2021 ZiPS Projection: Yasmani Grandal
The other player that jumps out is a guy at a position where the Mariners aren’t too bad off. While Wheeler and, to my understanding, Strasburg, would both be Qualifying Offer-eligible and therefore cause the Mariners to forfeit their 3rd-highest draft pick upon signing, Yasmani Grandal will not. He went through that rigamarole last year, leading to his underwhelming 1-year/$18.25M deal with the Brewers. There’s not too much complexity to this signing: Grandal has been one of the top-3 catchers in baseball for the the past five years thanks to brilliant defense and above-average bat-work. He’ll turn 31 in November, but he’s not shown any signs of regression and the projections like him to continue being trusty. The Mariners have had good fortune with Omar Narváez and Tom Murphy this year, but one is brutal defensively and the other is running a >30% gap in the bad way between their strikeouts and walks. Having two switch-hitting catchers is also fun as a concept to me personally, assuming Cal Raleigh makes it to the bigs, and this signing gives Seattle a little flexibility to deal their receivers to fill holes elsewhere.
Honorable Mentions: Gerrit Cole: best pitcher on the market, most likely goes somewhere else for more money/immediate competitiveness. Anthony Rendon: same but substitute “position player”. Madison Bumgarner: excellent track record but a couple years of decline after HEAVY workloads, surplus value diminished when not hitting.

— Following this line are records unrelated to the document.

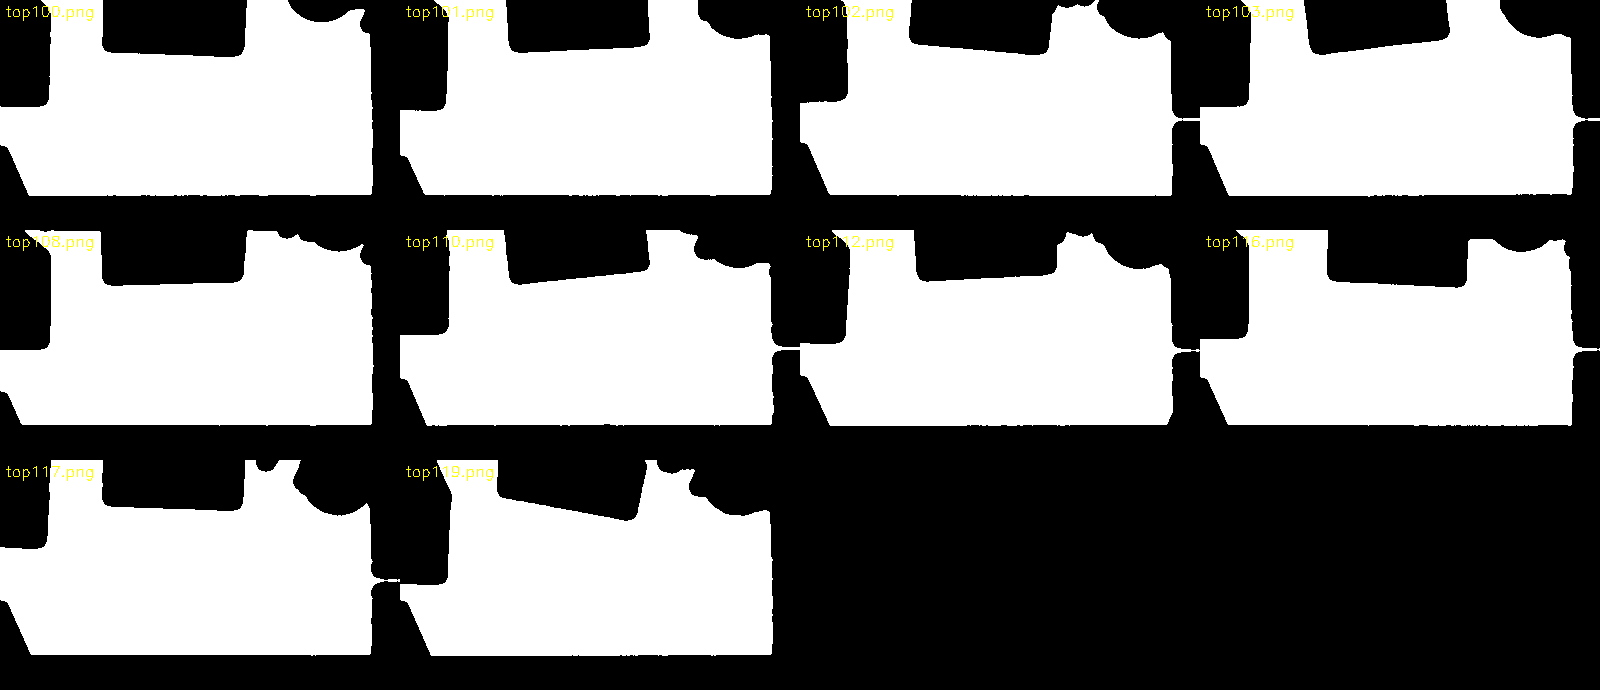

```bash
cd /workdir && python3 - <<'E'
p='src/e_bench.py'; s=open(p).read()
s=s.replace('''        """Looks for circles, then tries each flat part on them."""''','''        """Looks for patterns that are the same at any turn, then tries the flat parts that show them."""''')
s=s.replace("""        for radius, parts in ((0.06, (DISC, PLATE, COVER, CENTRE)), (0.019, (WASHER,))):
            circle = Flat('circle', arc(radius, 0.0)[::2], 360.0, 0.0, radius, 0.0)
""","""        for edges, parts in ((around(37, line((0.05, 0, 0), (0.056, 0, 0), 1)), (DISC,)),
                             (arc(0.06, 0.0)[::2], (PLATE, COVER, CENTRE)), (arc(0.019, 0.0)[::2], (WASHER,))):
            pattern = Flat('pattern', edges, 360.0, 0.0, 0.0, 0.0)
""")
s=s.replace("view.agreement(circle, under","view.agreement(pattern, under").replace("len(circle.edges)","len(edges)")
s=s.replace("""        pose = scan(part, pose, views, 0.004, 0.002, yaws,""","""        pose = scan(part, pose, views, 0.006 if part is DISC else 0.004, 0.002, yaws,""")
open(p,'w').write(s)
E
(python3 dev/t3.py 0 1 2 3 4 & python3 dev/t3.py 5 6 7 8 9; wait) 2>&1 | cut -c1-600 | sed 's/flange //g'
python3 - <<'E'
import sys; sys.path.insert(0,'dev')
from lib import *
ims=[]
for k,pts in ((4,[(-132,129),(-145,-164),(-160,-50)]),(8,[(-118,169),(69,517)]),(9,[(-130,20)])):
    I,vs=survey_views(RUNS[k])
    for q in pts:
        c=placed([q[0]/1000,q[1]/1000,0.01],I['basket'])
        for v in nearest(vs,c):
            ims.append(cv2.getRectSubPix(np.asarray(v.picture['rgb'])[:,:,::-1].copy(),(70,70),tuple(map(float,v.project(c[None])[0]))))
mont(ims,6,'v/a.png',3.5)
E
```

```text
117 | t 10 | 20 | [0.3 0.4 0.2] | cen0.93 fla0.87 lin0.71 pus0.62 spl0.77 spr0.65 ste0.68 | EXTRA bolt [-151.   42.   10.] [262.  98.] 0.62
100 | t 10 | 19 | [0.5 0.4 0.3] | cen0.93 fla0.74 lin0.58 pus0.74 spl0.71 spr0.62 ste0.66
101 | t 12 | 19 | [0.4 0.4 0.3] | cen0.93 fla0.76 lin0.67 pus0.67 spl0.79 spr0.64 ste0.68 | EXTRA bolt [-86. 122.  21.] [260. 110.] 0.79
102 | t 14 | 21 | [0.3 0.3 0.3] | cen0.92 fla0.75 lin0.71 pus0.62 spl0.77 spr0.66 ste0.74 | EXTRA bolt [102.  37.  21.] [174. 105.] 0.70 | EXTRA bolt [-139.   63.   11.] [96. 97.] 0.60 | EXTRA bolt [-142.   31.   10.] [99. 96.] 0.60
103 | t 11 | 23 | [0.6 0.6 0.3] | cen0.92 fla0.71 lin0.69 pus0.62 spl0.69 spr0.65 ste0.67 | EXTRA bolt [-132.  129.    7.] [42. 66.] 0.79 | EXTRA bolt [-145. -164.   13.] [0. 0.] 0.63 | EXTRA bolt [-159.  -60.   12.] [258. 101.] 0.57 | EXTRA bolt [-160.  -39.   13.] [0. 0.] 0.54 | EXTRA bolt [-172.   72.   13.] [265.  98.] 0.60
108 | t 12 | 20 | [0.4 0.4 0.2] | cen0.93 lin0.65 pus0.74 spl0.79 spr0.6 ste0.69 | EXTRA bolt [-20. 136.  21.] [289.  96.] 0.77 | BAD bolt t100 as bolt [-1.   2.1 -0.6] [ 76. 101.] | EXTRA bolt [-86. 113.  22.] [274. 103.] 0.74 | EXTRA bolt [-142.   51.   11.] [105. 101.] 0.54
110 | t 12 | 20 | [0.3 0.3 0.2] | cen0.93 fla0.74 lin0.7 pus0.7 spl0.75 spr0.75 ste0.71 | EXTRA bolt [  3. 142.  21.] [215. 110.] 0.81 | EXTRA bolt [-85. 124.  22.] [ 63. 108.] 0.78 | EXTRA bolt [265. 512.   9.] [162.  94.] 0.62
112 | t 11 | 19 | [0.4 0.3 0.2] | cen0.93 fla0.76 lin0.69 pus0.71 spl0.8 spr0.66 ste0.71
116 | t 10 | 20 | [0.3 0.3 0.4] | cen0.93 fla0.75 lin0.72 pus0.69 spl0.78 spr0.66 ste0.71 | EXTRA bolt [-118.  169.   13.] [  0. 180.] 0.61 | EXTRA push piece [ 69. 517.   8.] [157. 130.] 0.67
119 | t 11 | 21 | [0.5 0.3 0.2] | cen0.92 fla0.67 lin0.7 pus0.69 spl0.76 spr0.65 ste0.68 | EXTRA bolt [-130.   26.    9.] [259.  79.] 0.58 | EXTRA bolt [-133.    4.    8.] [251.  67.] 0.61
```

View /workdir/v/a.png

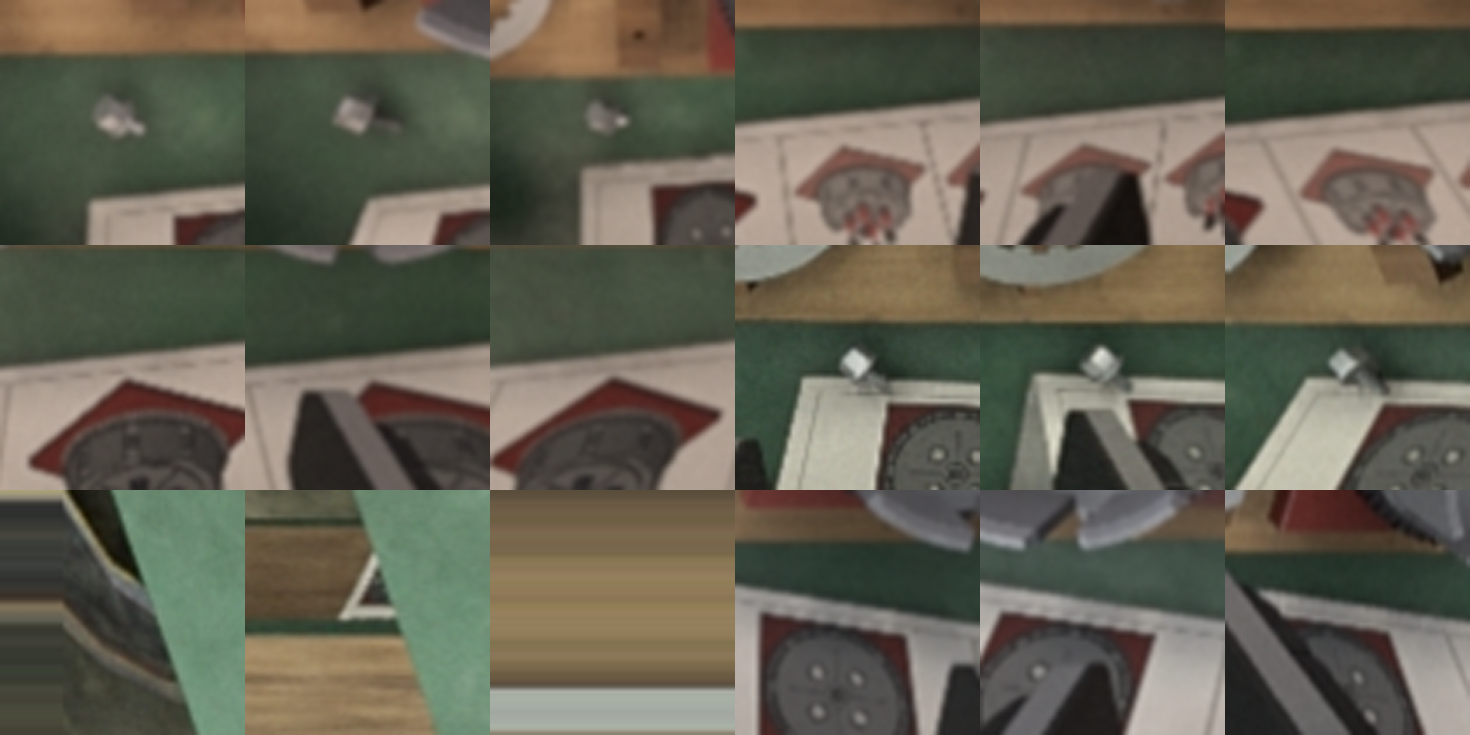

Marcell Ozuna: High-reward potential buy-low candidate, but plays a position of lesser need. Josh Donaldson: Producing well, but already 33, and not necessarily as likely to dramatically upgrade over alternatives long-term.
For the Mariners to get to where they say they want to be in 2021, they’ll need to add significant impact, and for all Jerry’s trading magic the names above are the most straightforward way of doing so. They can make these additions without hamstringing the development of their youth. As we’ve seen just last offseason with Robinson Canó and again this deadline with Greinke, for as much hand-wringing as goes into veteran contracts, many players signed perform excellently for their teams before being moved. They do not need to constrain a rebuilding team, and beyond a reasonable “it’s not your money” perspective, signing good players is good business and leads to good baseball. In the 2020-21 offseason, there will be another crop of talented players, including J.T. Realmuto, Kiké Hernández, James Paxton, DJ LeMahieu, Marcus Semien, Trevor Bauer, and possibly even Japanese star Tetsudo Yamada. Some will make it to free agency, and others will not, but it will be important then too for Seattle to be active and savvy. Even one or two good signings won’t matter if the development doesn’t surpass the expectations of the projection systems. But improving starts now, and it continues this offseason. Hopefully with a new ace in tow.